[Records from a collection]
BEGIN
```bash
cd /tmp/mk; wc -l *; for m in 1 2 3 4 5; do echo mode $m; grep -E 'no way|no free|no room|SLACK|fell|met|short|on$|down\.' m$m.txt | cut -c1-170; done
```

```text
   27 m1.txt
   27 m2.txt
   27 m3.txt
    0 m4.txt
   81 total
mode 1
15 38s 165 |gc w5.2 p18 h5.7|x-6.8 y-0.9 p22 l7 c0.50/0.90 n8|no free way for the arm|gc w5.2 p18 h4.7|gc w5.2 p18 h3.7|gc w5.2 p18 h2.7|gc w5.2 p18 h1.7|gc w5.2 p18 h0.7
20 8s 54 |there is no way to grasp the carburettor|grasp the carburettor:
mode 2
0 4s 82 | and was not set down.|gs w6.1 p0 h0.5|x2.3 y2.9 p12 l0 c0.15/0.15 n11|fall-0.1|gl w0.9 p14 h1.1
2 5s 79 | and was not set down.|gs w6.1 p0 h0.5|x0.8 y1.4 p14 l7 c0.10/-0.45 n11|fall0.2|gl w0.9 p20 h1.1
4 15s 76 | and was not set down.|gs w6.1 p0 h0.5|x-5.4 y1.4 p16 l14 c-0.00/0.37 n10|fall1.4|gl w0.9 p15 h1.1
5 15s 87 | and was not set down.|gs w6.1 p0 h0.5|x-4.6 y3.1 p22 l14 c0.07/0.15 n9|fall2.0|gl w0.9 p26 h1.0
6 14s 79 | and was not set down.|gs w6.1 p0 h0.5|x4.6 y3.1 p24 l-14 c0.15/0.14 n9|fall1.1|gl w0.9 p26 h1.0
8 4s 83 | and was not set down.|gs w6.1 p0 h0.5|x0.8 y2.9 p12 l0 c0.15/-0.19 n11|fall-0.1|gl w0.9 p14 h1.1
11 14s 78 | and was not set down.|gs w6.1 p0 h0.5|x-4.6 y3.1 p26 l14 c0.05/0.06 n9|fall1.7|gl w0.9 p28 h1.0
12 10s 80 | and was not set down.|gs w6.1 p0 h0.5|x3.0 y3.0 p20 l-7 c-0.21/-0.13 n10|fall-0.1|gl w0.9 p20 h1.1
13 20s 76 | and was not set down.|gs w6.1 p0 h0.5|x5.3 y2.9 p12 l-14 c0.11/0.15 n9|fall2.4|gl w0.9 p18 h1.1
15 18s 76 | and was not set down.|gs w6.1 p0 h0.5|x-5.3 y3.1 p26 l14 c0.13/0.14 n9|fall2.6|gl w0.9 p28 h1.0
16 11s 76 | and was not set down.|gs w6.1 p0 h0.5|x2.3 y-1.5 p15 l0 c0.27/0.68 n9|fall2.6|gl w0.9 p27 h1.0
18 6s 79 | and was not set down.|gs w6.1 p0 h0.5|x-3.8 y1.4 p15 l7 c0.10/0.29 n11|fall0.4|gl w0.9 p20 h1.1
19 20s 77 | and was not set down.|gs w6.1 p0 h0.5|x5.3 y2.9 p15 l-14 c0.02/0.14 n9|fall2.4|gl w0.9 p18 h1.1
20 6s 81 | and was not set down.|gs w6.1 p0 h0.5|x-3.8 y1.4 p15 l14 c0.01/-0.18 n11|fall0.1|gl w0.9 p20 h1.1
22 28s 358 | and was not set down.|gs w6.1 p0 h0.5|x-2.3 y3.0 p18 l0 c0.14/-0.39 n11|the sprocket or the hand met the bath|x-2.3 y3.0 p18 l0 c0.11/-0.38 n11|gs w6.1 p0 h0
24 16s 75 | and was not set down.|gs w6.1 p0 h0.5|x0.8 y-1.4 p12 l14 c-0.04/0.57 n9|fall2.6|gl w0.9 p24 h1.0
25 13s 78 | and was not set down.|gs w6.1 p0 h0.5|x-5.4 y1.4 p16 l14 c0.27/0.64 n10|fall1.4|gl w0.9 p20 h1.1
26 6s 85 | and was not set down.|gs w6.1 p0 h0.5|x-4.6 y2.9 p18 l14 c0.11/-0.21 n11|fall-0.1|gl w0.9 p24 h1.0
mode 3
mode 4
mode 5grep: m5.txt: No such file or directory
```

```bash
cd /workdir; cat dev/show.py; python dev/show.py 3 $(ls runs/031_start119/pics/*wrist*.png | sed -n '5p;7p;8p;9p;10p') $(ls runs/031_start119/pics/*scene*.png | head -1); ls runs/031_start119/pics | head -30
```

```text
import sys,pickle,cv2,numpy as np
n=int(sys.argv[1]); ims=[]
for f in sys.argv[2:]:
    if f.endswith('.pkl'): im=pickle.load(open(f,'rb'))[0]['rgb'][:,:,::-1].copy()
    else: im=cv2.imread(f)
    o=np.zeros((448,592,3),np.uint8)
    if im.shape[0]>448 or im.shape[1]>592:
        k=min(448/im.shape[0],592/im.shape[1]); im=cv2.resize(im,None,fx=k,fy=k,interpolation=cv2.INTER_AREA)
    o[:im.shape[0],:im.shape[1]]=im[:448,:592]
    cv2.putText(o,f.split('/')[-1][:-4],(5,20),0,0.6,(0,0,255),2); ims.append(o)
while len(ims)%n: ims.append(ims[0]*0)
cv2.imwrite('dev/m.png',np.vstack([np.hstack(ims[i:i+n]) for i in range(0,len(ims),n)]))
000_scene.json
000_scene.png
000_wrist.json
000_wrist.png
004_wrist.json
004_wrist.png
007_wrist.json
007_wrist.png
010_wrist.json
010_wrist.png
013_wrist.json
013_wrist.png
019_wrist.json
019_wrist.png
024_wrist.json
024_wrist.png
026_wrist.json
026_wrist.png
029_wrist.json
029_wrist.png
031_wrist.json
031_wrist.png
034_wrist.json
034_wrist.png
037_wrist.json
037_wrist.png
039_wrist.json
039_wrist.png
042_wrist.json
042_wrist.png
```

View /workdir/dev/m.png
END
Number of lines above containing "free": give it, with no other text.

2